The budget keeps us on track while providing universal access to health facilities. The rollout for screening for sickle cell anaemia of 7 crore people in the 0-40 years age group in affected tribal areas is a good move. The fact that this rare disease found a place in the budget is a testament to show that the government is on a mission to eradicate the disease and make access to quality healthcare services a reality for India.

It also makes me happy from the bottom of my heart to know that more than 220 crores of COVID-19 vaccines for 102 crore people were administered. This will in turn be invaluable in strengthening our fight against non-communicable diseases.
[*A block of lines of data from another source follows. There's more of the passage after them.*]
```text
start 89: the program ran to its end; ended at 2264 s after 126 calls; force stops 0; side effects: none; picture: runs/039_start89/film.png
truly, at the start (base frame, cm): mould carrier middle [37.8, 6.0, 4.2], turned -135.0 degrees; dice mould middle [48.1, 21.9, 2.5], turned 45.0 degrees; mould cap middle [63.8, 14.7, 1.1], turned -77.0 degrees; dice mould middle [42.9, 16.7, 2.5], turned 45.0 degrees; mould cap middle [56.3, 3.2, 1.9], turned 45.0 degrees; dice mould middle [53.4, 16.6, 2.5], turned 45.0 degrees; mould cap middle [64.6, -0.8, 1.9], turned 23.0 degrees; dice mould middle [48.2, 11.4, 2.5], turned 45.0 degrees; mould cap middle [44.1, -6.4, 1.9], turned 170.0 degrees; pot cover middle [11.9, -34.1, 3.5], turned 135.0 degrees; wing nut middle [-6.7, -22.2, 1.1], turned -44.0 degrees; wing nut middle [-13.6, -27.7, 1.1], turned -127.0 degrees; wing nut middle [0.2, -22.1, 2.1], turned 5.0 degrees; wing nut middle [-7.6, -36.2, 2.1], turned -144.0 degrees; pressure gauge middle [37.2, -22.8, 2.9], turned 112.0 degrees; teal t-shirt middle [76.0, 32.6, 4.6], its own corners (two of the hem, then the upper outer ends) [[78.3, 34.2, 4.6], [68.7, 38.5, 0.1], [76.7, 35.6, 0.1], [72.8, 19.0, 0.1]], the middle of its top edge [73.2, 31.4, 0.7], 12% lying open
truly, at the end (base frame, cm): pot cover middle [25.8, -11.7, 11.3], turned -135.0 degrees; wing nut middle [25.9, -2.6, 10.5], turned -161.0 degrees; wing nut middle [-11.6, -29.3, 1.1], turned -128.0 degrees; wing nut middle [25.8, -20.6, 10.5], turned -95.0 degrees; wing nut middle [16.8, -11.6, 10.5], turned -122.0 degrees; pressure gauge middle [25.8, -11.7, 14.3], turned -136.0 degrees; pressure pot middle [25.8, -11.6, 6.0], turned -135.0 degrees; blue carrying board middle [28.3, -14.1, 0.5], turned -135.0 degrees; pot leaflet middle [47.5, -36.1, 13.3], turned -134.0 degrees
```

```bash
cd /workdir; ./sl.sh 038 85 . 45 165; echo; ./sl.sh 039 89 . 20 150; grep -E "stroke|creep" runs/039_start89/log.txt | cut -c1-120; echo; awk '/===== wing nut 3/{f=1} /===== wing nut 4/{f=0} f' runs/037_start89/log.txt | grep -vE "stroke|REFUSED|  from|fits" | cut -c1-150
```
In addition to that the effort to increase skilled healthcare personnel by establishing 157 new nursing colleges in core locations gives hope for manpower growth in the healthcare sector of India. Overall, a very well thought out budget that has heard our voices and needs of the healthcare sector of the country.

Dr Alok Khullar, CEO, Gleneagles Global Health City, Chennai

We are delighted to note that the budget session was introduced with the announcement of increase in allocation for research in the healthcare sector including pharma, clinical research and PPPs in healthcare research.

The government’s initiatives to encourage R&D  in healthcare is a much-needed move. The collaborative set up of research and innovation centre and the facilities in select ICMR Labs made available for research by public and private medical college faculty and private sector is commendable.

Setting-up of more nursing colleges is a welcome move to generate adequate nursing workforce every year. Introduction of courses for medical devices will fill a significant gap in the industry.